The potential benefits accruable with the use of steam pre-treatment over other pre-treatment systems have been widely demonstrated in the literature. Compared to the use of commonly applied chemical pre-treatment techniques, that is, sodium hydroxide, calcium hydroxide (lime) and dilute sulphuric acid hydrolysis, higher treated products recovery as well as improved substrate availability for further processing has been obtained with the application of auto-hydrolysis [16-19]. The implementation of mechanical biomass pre-treatment routes such as milling and novel methods like microwave radiation have also been demonstrated to less effective than the use of high-pressure steam for the pre-treatment of lignocellulosic biomass [18, 19]. Furthermore, the application of non catalytic steam pre-treatment methods was discussed in to have a lower process energy requirements compared to mechanical comminution methods (70 % less, to achieve similar size reductions), with no or a low recycling or environmental costs attached [9].

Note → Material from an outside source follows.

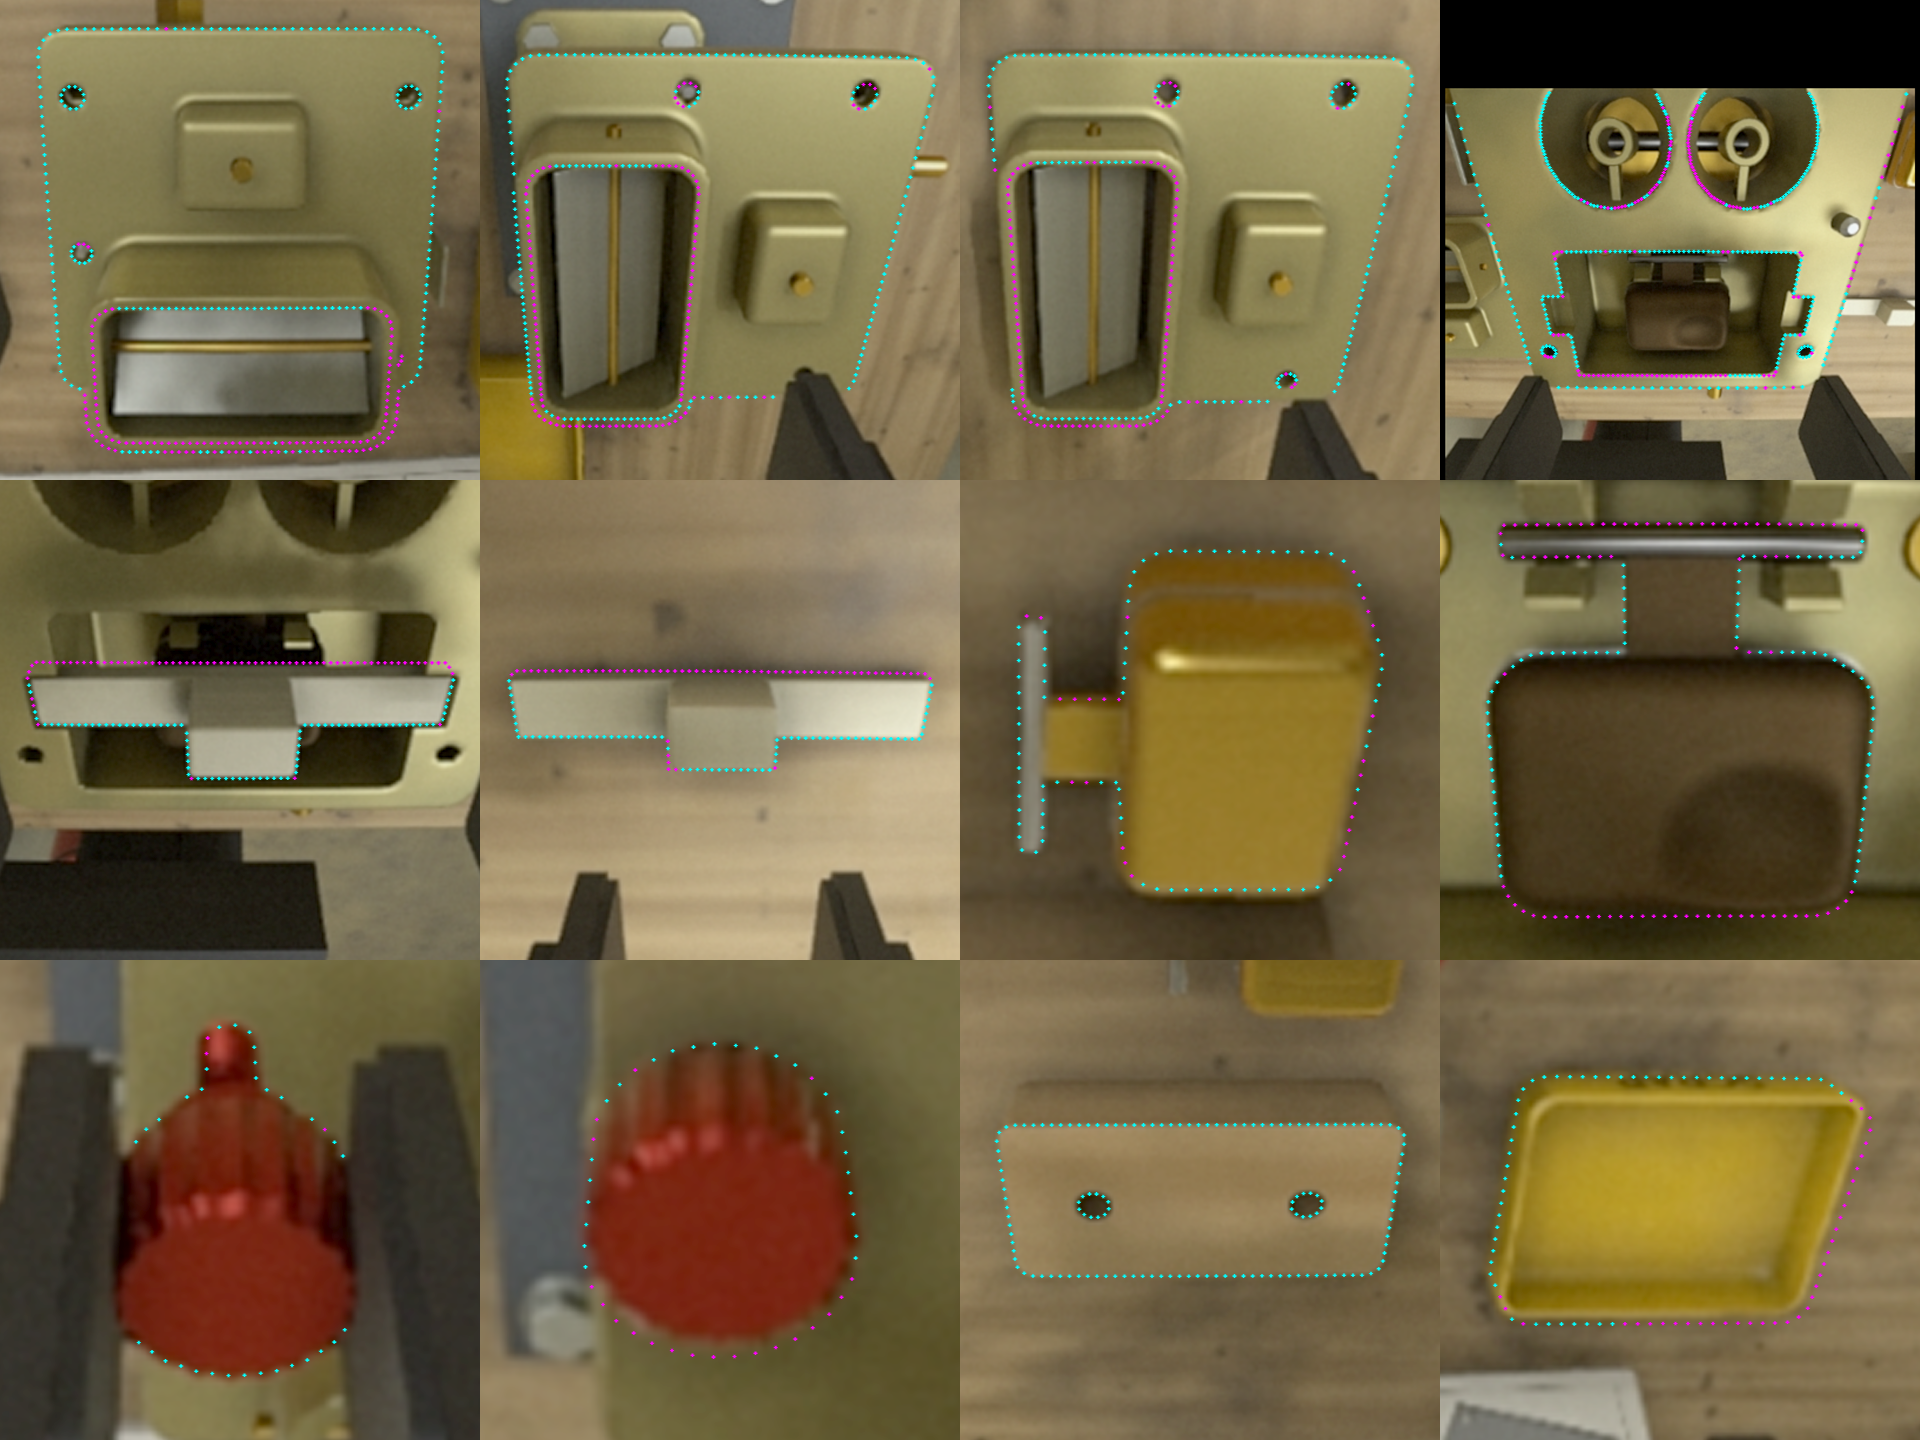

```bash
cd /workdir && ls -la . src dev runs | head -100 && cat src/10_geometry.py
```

The non-catalysed steam pre-treatment method (including steam explosion techniques) has been widely demonstrated both in the literature and in practice to be utilisable for a variety of lignocellulosic biomass, that is, from forest products and residues (including the use of shortrotation woody biomass) [17,18,20-22], purpose grown energy crops [9], as well as from agricultural residues [16, 19]. Regarding the use of woody biomass, it was seen that the use of younger biomass materials were easier to fractionate during the steam pre-treatment process and thus better substrates production for subsequent enzymatic hydrolysis, when compared to the use of older materials [13, 23]. This is, therefore, promising for the integration of steam pre-treatment with ongoing and proposed large-scale short rotation forest and fast growing purpose grown lignocellulosic biomass projects. The use of this method is however less effective for the pre-treatment of softwood (i. e. pine) where the acid catalysed route as described in Sect. 3.2.2.1 is better suited.